Tennessee Titans: Why Derrick Henry has a chance for 2,000 yards this season

There has only been seven 2,000 yard rushers in NFL history, and Derrick Henry could become the eighth this season.

Yes, the Derrick Henry that plays for the Tennessee Titans.

Chris Johnson eclipsed the mark in 2009, which would make the Titans the first team in NFL history with two 2,000 yard rushers if it were to occur.

And I get it…that’s a HUGE if.

But the stars are uniquely aligned this season for Henry to accomplish this rare feat.

Physical / Mental Toughness

To eclipse 2,000 yards you must be extremely durable, and Henry checks that box.
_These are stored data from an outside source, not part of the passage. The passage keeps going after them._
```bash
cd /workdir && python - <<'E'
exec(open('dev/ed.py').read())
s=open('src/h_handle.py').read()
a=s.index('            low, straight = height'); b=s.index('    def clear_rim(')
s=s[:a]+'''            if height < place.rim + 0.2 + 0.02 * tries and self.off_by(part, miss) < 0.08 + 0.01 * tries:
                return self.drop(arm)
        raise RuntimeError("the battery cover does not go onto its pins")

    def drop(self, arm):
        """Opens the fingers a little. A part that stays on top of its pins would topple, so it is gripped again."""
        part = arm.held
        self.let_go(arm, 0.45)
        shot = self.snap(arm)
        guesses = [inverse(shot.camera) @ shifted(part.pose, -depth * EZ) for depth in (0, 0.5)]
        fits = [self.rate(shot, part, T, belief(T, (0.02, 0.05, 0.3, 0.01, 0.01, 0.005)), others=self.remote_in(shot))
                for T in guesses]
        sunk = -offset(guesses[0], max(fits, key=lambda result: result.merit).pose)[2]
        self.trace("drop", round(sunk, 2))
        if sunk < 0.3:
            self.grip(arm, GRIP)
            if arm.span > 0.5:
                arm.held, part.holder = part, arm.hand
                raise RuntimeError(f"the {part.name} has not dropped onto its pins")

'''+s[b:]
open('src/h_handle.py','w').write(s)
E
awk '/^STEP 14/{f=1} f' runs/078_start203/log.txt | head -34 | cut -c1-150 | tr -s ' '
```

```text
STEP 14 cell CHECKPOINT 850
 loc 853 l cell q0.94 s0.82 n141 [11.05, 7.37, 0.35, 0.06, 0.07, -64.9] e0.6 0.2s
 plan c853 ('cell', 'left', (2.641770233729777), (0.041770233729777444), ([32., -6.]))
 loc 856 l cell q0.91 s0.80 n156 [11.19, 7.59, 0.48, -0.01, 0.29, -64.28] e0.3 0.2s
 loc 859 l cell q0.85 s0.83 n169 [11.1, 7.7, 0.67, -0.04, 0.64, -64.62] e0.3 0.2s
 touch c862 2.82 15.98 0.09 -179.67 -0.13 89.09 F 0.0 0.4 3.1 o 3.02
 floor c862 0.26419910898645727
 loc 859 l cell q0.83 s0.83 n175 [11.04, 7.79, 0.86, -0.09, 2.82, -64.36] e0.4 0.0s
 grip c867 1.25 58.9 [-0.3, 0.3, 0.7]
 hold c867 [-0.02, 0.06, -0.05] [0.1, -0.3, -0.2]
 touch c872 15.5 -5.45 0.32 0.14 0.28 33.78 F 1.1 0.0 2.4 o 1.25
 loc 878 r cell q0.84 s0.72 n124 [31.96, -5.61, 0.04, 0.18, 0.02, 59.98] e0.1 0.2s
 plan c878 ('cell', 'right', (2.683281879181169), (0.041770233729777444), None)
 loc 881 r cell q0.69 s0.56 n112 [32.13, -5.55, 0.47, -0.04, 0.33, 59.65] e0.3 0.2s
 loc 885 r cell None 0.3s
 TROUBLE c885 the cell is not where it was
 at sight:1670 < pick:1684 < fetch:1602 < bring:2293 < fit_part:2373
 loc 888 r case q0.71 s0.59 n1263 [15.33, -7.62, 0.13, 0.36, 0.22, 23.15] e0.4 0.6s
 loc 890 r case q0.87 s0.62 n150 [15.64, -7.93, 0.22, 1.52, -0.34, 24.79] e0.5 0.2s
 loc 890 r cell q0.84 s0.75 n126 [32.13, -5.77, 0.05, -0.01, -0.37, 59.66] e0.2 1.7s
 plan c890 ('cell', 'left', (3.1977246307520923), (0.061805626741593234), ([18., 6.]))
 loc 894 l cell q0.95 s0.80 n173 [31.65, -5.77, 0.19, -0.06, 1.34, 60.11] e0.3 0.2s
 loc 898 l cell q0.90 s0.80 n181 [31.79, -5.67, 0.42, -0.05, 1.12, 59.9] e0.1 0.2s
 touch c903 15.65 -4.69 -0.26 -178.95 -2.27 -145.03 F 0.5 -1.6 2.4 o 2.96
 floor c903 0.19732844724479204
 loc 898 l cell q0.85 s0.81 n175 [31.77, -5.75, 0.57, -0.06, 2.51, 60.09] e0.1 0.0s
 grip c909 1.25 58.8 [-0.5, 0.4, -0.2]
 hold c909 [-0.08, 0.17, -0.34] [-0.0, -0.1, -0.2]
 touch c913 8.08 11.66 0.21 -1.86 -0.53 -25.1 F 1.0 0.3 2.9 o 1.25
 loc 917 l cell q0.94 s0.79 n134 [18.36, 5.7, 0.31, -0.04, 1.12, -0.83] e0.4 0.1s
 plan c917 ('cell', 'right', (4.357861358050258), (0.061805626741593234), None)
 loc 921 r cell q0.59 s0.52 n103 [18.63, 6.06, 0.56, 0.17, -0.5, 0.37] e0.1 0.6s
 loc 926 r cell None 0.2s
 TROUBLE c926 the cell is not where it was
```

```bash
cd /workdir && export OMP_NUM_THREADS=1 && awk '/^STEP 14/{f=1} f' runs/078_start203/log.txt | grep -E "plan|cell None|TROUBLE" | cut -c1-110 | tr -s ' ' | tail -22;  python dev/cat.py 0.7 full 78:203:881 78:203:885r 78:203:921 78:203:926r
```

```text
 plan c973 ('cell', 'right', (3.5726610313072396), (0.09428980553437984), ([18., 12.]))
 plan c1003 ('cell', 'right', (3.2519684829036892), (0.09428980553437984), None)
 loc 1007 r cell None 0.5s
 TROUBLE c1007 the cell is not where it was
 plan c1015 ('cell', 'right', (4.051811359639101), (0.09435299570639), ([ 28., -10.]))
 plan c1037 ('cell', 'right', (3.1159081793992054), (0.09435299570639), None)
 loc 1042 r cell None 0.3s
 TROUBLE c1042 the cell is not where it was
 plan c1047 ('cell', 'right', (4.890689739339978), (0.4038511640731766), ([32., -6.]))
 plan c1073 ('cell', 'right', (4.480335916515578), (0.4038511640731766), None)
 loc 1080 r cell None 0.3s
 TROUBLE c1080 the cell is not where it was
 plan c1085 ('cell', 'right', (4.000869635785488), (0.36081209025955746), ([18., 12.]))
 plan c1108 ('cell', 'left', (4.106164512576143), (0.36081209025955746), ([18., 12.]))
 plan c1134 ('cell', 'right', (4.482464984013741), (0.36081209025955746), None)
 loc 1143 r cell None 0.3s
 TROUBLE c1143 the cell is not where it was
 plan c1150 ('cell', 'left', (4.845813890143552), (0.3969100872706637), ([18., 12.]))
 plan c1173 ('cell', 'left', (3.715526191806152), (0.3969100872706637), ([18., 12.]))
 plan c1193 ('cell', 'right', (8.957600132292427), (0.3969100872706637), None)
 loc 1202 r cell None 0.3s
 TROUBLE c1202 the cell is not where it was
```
He’s built like a mack-truck and has played in 49 of his first 50 games for the Titans. He played in all 34 games the last two seasons, and looks to be in the best shape of his career heading into year four.

Henry showed mental toughness last season after a dreadful start. Facing fan fury, decreased playing time, and trade rumors, Henry responded with a franchise record 238 yards in a must-win game against Jacksonville. He closed the season with 585 yards the last four games.

That’s 146 yards per game, well above the average of 125 needed to reach 2,000.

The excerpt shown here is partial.